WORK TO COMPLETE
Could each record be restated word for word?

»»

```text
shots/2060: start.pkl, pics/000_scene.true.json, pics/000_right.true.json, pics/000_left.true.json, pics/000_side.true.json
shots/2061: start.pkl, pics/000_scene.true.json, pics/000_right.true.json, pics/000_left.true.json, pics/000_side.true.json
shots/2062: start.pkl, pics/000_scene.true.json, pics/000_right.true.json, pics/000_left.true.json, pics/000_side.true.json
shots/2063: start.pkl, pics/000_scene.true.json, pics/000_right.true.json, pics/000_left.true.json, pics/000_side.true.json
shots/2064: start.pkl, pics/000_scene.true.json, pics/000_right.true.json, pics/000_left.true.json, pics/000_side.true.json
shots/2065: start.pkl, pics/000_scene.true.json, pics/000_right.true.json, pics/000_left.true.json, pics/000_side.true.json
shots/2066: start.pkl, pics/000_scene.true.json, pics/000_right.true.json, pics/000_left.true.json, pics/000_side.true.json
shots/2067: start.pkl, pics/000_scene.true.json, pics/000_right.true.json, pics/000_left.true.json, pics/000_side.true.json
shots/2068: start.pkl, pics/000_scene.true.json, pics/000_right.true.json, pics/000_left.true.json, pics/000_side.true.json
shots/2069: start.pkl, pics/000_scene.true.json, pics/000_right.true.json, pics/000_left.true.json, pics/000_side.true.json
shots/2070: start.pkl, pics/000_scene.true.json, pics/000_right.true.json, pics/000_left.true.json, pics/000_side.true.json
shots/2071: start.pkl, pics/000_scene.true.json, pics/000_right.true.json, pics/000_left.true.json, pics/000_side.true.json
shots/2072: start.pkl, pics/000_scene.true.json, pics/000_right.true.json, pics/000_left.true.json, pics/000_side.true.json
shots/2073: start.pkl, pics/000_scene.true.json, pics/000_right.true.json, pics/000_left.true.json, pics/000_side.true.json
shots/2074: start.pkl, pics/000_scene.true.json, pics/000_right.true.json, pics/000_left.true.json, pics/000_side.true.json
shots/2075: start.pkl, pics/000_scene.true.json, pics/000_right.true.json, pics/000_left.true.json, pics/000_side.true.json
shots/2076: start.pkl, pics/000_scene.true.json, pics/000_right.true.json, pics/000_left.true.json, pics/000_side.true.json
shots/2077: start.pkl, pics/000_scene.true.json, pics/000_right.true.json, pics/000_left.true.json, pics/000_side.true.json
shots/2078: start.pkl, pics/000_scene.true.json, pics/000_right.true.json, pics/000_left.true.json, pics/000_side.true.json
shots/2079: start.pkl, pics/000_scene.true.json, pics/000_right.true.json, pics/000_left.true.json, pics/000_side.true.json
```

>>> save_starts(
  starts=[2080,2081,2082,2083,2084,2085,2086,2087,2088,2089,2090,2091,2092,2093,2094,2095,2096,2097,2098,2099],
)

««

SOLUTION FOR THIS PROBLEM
```text
shots/2060: start.pkl, pics/000_scene.true.json, pics/000_right.true.json, pics/000_left.true.json, pics/000_side.true.json
shots/2061: start.pkl, pics/000_scene.true.json, pics/000_right.true.json, pics/000_left.true.json, pics/000_side.true.json
shots/2062: start.pkl, pics/000_scene.true.json, pics/000_right.true.json, pics/000_left.true.json, pics/000_side.true.json
shots/2063: start.pkl, pics/000_scene.true.json, pics/000_right.true.json, pics/000_left.true.json, pics/000_side.true.json
shots/2064: start.pkl, pics/000_scene.true.json, pics/000_right.true.json, pics/000_left.true.json, pics/000_side.true.json
shots/2065: start.pkl, pics/000_scene.true.json, pics/000_right.true.json, pics/000_left.true.json, pics/000_side.true.json
shots/2066: start.pkl, pics/000_scene.true.json, pics/000_right.true.json, pics/000_left.true.json, pics/000_side.true.json
shots/2067: start.pkl, pics/000_scene.true.json, pics/000_right.true.json, pics/000_left.true.json, pics/000_side.true.json
shots/2068: start.pkl, pics/000_scene.true.json, pics/000_right.true.json, pics/000_left.true.json, pics/000_side.true.json
shots/2069: start.pkl, pics/000_scene.true.json, pics/000_right.true.json, pics/000_left.true.json, pics/000_side.true.json
shots/2070: start.pkl, pics/000_scene.true.json, pics/000_right.true.json, pics/000_left.true.json, pics/000_side.true.json
shots/2071: start.pkl, pics/000_scene.true.json, pics/000_right.true.json, pics/000_left.true.json, pics/000_side.true.json
shots/2072: start.pkl, pics/000_scene.true.json, pics/000_right.true.json, pics/000_left.true.json, pics/000_side.true.json
shots/2073: start.pkl, pics/000_scene.true.json, pics/000_right.true.json, pics/000_left.true.json, pics/000_side.true.json
shots/2074: start.pkl, pics/000_scene.true.json, pics/000_right.true.json, pics/000_left.true.json, pics/000_side.true.json
shots/2075: start.pkl, pics/000_scene.true.json, pics/000_right.true.json, pics/000_left.true.json, pics/000_side.true.json
shots/2076: start.pkl, pics/000_scene.true.json, pics/000_right.true.json, pics/000_left.true.json, pics/000_side.true.json
shots/2077: start.pkl, pics/000_scene.true.json, pics/000_right.true.json, pics/000_left.true.json, pics/000_side.true.json
shots/2078: start.pkl, pics/000_scene.true.json, pics/000_right.true.json, pics/000_left.true.json, pics/000_side.true.json
shots/2079: start.pkl, pics/000_scene.true.json, pics/000_right.true.json, pics/000_left.true.json, pics/000_side.true.json
```

>>> save_starts(
  starts=[2080,2081,2082,2083,2084,2085,2086,2087,2088,2089,2090,2091,2092,2093,2094,2095,2096,2097,2098,2099],
)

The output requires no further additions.